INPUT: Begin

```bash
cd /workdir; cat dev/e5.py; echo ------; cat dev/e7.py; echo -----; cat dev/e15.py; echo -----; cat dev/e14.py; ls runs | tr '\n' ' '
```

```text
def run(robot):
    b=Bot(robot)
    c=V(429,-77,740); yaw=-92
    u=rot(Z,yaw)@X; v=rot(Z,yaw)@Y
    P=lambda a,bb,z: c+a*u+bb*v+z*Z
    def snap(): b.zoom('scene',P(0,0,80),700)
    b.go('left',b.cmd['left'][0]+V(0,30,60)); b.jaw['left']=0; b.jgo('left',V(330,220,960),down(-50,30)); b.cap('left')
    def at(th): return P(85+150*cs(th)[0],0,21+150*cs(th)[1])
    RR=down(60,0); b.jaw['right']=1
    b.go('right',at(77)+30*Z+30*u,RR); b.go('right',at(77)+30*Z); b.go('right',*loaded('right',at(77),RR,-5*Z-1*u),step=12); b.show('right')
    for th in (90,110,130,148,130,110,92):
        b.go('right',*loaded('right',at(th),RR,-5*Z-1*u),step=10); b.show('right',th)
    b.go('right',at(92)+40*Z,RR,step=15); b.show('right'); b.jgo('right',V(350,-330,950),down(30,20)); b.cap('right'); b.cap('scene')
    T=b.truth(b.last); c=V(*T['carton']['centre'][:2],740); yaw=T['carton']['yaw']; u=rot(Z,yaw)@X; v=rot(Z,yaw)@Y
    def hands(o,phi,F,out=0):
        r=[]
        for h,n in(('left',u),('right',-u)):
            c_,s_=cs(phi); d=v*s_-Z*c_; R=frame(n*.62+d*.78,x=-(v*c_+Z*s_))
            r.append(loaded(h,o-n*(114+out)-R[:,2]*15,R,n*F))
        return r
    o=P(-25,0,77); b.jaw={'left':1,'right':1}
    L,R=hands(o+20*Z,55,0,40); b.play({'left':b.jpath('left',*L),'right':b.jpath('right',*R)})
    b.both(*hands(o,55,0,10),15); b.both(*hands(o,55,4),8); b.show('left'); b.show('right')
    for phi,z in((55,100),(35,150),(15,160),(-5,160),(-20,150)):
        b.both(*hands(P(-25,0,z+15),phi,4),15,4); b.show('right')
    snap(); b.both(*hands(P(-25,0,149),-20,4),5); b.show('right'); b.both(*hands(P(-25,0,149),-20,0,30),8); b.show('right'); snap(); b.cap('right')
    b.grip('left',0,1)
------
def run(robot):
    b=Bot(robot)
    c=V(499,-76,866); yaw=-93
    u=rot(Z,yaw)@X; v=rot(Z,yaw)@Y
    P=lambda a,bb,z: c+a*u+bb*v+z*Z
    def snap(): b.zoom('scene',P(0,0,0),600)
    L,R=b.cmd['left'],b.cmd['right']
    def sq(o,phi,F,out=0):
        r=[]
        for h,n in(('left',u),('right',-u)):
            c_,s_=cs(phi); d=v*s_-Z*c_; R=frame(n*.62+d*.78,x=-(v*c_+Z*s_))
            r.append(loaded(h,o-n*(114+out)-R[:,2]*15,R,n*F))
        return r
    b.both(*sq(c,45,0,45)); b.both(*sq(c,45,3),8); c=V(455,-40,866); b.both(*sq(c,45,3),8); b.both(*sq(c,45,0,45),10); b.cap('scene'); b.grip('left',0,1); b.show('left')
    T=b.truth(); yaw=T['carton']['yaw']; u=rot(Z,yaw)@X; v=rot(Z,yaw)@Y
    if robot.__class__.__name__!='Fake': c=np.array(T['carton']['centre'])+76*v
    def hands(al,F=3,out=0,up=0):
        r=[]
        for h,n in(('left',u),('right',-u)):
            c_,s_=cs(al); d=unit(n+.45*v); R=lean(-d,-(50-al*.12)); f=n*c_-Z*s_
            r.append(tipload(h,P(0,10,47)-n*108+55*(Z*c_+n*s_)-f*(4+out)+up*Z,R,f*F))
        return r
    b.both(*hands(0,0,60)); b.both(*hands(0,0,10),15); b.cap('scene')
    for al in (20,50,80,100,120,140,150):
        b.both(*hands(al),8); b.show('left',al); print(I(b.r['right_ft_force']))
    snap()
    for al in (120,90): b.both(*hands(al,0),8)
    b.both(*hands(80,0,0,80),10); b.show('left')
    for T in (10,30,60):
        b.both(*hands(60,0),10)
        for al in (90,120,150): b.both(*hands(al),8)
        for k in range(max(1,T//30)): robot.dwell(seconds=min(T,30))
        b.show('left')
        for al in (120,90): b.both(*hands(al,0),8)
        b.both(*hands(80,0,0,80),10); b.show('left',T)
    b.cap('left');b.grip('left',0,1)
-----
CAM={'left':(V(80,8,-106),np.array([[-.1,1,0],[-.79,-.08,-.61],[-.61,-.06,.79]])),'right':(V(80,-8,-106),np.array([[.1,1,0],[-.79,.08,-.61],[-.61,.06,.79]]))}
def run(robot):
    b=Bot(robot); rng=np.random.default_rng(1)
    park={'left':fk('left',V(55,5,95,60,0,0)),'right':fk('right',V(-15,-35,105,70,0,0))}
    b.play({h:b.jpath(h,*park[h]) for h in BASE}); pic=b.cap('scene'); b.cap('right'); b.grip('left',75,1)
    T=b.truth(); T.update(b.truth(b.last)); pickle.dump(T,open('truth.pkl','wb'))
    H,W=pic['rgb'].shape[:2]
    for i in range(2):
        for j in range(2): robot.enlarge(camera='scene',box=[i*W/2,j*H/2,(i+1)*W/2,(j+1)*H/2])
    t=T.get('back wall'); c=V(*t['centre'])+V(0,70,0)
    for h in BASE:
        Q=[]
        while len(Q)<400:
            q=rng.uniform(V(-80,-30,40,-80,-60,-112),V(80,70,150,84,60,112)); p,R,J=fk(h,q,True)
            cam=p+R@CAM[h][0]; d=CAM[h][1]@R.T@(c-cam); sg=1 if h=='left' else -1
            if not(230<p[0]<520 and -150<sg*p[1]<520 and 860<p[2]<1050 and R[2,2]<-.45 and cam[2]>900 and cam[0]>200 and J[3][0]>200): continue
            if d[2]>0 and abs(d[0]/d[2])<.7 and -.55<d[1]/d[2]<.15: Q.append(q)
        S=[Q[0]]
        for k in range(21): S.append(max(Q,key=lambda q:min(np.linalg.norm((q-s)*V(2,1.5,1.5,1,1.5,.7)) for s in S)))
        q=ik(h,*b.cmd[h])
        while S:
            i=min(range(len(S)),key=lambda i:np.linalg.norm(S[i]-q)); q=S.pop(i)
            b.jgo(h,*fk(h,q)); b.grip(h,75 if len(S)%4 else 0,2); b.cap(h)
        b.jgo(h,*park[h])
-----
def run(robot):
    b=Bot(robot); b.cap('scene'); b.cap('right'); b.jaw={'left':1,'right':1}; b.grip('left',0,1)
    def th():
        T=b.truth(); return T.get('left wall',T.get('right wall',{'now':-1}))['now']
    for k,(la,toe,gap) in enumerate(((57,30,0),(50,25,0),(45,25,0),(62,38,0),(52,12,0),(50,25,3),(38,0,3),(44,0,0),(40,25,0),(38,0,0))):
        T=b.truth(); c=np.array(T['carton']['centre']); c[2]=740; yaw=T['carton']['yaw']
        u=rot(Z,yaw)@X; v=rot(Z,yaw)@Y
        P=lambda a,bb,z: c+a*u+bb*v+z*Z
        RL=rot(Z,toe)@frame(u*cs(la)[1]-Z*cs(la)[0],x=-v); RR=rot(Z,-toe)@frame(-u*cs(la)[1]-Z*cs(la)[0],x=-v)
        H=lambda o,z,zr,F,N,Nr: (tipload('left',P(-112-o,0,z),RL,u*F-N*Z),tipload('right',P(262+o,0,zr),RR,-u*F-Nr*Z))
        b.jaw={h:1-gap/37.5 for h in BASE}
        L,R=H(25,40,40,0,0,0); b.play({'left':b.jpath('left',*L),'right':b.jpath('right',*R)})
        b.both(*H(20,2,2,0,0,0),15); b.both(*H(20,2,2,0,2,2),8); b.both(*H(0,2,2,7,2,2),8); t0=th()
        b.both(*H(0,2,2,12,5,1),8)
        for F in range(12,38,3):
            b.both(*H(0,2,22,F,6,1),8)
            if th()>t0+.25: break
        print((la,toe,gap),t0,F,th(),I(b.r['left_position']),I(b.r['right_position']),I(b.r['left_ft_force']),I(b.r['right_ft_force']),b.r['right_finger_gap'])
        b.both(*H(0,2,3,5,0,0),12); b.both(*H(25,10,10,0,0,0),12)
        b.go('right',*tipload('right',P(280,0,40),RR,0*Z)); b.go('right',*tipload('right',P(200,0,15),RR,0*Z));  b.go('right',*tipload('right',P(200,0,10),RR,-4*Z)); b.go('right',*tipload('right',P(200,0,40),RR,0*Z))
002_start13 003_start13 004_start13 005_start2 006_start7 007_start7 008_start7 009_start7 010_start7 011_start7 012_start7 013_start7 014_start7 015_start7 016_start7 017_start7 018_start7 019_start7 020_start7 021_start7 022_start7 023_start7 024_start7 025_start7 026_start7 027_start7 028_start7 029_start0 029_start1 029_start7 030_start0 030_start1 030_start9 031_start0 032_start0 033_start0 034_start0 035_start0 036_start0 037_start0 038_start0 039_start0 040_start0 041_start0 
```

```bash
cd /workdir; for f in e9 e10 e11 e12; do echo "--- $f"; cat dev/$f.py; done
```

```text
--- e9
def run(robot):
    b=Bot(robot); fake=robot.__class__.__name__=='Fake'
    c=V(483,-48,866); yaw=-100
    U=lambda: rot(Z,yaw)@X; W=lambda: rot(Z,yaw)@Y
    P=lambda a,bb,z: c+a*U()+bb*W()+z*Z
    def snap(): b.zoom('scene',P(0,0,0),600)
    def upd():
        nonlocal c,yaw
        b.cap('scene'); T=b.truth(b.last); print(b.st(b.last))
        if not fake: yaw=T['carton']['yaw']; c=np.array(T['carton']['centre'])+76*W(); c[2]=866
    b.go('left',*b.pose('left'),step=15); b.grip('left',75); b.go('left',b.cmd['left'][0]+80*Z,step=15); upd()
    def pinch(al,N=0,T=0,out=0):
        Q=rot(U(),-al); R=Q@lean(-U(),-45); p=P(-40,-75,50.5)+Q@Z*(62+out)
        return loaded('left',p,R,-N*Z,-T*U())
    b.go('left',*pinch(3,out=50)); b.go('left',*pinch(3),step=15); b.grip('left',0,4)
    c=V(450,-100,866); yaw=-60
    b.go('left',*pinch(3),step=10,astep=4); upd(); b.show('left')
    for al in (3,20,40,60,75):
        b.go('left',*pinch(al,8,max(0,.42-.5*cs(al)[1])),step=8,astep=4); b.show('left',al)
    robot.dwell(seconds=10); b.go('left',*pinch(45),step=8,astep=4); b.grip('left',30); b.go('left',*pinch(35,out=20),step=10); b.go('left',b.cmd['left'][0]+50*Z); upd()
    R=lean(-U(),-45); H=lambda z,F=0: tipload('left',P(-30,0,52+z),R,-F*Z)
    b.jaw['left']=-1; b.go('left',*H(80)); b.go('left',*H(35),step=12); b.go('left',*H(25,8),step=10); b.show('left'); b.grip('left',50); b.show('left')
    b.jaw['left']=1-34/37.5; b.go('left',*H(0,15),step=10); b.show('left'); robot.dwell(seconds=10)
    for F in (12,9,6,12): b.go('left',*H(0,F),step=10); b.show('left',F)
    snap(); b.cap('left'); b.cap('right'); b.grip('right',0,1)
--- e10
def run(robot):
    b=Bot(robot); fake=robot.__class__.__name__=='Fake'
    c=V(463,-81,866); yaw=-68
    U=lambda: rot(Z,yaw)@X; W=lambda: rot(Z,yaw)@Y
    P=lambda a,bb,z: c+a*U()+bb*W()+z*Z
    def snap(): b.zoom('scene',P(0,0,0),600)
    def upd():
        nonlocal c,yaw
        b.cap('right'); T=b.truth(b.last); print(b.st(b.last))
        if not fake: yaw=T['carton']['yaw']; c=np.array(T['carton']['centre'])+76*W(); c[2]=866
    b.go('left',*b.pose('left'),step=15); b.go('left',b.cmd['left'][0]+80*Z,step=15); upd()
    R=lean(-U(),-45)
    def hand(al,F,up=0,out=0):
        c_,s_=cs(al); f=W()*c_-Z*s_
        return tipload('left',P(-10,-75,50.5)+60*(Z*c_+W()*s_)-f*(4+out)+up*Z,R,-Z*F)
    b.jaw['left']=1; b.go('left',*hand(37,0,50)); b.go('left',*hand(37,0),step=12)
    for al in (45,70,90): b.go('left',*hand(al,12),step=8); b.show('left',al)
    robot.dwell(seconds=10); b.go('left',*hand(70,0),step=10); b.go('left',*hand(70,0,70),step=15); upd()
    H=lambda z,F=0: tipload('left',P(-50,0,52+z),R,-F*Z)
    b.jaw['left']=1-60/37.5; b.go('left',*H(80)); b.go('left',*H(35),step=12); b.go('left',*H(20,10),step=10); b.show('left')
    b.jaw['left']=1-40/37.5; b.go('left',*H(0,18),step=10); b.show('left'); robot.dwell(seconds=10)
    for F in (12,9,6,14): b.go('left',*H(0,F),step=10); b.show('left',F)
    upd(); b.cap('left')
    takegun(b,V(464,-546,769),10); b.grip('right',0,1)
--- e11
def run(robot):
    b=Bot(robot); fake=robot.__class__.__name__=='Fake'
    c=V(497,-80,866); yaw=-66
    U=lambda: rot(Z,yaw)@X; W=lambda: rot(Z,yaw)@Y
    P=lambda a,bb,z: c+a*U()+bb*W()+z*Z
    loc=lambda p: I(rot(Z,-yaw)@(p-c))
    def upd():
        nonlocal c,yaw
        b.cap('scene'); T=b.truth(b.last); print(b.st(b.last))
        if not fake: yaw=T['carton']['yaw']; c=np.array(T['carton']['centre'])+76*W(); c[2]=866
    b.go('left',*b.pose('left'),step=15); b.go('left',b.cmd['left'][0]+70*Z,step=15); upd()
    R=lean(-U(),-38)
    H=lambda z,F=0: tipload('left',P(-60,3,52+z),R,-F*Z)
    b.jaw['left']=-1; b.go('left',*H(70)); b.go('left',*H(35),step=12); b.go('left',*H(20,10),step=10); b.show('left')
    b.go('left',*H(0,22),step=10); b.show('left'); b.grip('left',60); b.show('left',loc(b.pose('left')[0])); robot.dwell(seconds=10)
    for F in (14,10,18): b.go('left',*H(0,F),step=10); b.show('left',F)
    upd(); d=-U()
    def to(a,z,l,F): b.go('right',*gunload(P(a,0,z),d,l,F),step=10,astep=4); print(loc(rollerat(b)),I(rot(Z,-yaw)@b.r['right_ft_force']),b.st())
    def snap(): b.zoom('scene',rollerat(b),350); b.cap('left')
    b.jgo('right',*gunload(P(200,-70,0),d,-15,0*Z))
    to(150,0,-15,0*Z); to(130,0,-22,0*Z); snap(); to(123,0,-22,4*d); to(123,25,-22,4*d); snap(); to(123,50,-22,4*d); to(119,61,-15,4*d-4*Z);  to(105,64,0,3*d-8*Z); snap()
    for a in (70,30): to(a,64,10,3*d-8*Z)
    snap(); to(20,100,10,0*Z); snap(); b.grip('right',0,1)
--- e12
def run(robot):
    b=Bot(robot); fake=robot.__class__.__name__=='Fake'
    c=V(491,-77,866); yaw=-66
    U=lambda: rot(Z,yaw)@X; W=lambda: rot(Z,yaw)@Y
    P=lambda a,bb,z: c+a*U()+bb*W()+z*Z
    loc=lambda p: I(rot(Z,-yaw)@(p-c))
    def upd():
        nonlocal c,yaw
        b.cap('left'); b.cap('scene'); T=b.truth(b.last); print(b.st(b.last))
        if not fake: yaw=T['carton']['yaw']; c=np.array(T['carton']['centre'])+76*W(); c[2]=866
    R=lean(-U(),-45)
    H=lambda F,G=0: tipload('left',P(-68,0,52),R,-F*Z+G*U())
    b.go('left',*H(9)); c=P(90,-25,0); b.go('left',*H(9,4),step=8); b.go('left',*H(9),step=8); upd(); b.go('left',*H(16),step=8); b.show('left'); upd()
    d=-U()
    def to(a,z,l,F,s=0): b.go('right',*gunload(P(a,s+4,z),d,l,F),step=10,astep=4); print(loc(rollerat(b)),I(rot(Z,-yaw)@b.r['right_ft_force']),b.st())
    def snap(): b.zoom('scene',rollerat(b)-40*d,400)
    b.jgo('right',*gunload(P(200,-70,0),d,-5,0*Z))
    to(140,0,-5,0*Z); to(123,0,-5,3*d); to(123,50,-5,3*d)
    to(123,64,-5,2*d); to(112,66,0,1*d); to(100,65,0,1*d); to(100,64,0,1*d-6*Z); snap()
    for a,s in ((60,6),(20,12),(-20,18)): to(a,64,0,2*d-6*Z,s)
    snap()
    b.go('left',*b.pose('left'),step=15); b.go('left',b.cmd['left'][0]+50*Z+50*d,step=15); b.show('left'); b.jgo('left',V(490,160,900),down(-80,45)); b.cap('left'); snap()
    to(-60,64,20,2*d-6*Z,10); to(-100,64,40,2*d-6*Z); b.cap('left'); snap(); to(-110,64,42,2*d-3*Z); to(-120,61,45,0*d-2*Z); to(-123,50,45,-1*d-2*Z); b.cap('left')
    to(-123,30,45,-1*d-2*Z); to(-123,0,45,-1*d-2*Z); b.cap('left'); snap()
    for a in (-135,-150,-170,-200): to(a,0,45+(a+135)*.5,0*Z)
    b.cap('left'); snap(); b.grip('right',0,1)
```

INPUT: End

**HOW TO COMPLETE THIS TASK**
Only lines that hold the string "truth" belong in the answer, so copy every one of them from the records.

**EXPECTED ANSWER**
    T=b.truth(b.last); c=V(*T['carton']['centre'][:2],740); yaw=T['carton']['yaw']; u=rot(Z,yaw)@X; v=rot(Z,yaw)@Y
    T=b.truth(); yaw=T['carton']['yaw']; u=rot(Z,yaw)@X; v=rot(Z,yaw)@Y
    T=b.truth(); T.update(b.truth(b.last)); pickle.dump(T,open('truth.pkl','wb'))
        T=b.truth(); return T.get('left wall',T.get('right wall',{'now':-1}))['now']
        T=b.truth(); c=np.array(T['carton']['centre']); c[2]=740; yaw=T['carton']['yaw']
        b.cap('scene'); T=b.truth(b.last); print(b.st(b.last))
        b.cap('right'); T=b.truth(b.last); print(b.st(b.last))
        b.cap('scene'); T=b.truth(b.last); print(b.st(b.last))
        b.cap('left'); b.cap('scene'); T=b.truth(b.last); print(b.st(b.last))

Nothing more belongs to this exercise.